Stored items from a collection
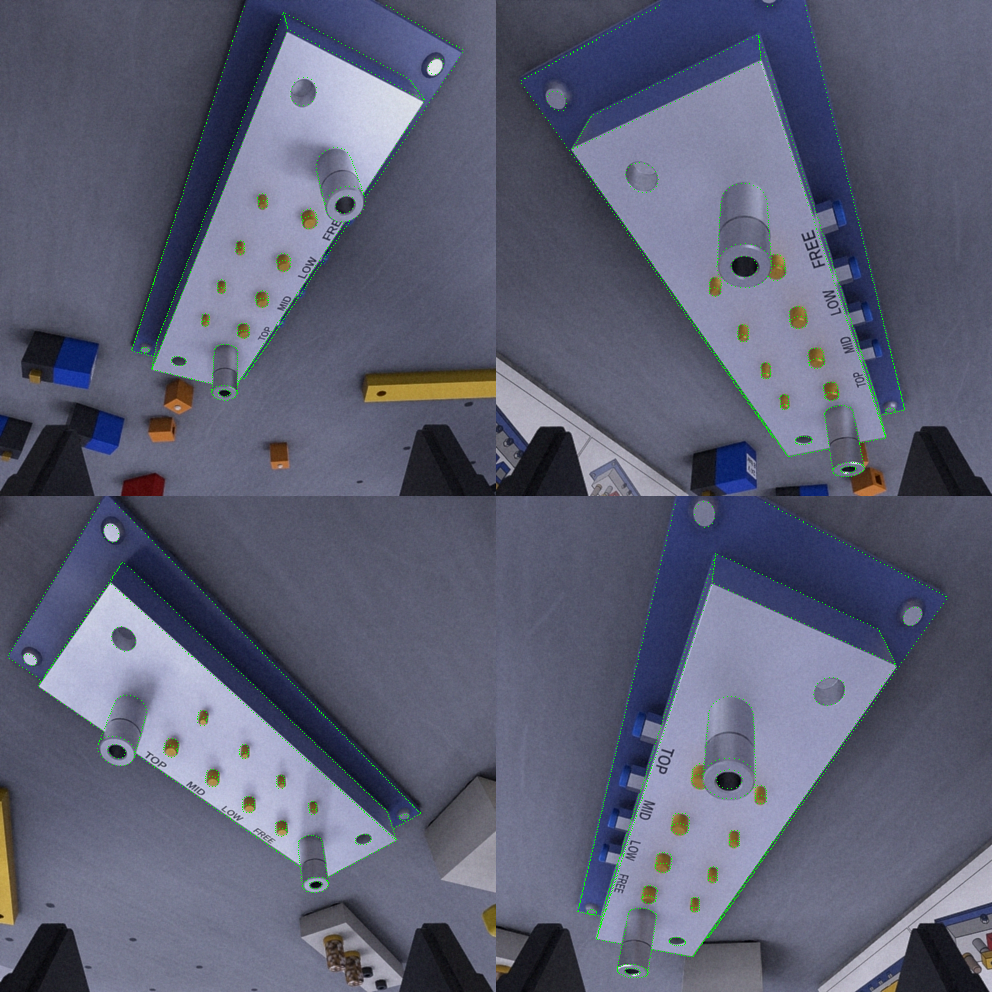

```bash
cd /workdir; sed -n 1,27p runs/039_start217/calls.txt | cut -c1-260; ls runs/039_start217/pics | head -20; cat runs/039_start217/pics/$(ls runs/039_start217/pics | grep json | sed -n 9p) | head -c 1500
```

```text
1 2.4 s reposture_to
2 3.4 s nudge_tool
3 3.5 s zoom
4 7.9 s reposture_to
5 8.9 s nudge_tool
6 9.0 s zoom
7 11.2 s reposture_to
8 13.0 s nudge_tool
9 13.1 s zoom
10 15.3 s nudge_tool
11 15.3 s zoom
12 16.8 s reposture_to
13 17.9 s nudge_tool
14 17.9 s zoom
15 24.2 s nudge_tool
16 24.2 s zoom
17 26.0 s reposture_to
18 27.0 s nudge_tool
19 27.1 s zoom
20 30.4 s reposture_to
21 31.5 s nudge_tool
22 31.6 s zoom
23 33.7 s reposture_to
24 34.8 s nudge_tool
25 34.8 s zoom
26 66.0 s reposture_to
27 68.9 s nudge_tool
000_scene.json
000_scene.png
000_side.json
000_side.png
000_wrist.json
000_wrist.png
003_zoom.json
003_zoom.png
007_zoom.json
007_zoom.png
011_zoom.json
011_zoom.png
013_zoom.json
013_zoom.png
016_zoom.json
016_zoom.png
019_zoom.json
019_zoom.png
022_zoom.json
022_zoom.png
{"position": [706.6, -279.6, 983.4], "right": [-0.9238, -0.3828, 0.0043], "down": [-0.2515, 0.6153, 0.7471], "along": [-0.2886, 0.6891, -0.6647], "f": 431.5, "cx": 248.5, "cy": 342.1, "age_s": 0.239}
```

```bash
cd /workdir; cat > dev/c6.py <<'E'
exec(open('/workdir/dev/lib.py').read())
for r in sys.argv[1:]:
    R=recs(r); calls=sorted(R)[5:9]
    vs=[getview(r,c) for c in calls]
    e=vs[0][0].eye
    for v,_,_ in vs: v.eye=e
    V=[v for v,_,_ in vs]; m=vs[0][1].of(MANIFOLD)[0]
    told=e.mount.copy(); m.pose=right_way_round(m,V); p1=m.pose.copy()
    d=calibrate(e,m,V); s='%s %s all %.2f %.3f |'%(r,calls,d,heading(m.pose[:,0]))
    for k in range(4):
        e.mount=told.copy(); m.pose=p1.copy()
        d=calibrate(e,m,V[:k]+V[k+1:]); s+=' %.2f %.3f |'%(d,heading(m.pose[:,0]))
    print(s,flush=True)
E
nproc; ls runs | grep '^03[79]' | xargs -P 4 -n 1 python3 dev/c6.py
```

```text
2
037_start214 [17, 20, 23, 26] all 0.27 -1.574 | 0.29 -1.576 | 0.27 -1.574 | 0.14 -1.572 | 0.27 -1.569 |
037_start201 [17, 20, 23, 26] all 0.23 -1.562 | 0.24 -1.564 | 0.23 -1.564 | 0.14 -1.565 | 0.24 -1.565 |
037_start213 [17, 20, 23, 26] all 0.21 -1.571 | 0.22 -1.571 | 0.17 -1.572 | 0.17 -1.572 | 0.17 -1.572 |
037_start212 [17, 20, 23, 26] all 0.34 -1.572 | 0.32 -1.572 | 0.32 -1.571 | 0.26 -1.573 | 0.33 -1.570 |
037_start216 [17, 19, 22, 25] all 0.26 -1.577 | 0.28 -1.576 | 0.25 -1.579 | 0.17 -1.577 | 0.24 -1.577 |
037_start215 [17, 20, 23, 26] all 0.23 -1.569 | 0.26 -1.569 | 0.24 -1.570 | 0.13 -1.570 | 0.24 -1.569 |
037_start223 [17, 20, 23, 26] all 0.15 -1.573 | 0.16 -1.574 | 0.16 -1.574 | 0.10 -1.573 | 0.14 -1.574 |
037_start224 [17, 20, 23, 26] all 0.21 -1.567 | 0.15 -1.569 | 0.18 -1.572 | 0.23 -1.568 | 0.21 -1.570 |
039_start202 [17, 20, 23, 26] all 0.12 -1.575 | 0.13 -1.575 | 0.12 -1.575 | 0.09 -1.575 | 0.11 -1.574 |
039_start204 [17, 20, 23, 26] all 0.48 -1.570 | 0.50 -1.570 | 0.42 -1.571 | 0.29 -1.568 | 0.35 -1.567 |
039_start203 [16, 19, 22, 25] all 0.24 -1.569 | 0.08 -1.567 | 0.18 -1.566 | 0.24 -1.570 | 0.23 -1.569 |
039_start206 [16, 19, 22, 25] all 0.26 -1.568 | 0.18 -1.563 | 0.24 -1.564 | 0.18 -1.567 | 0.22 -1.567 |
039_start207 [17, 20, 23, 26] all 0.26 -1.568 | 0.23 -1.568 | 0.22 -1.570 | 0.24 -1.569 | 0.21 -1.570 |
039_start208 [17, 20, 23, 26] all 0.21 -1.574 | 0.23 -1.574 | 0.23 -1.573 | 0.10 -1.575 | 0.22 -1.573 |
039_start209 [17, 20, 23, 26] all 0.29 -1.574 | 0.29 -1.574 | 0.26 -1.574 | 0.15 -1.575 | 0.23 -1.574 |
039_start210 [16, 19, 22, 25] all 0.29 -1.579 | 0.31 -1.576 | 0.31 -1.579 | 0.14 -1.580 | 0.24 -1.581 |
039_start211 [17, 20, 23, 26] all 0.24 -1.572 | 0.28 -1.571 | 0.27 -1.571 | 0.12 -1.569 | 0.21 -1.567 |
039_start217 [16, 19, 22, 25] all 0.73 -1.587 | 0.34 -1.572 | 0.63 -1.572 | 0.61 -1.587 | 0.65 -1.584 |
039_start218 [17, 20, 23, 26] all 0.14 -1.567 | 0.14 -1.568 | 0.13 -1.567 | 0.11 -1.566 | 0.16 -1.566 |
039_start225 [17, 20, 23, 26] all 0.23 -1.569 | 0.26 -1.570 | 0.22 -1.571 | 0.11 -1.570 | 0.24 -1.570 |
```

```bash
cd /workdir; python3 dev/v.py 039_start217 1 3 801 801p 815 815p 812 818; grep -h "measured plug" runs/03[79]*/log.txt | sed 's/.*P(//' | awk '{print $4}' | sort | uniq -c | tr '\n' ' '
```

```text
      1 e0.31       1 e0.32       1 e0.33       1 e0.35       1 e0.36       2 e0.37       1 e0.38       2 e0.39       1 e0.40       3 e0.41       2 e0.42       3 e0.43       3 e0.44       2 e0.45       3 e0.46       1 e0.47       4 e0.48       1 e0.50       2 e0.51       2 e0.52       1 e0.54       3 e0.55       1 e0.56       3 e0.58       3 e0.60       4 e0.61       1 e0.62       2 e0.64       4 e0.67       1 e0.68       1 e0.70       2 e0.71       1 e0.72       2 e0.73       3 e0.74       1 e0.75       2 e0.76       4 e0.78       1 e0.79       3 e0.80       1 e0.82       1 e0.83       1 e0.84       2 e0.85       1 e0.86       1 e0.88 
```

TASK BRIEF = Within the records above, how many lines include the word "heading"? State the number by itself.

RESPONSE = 2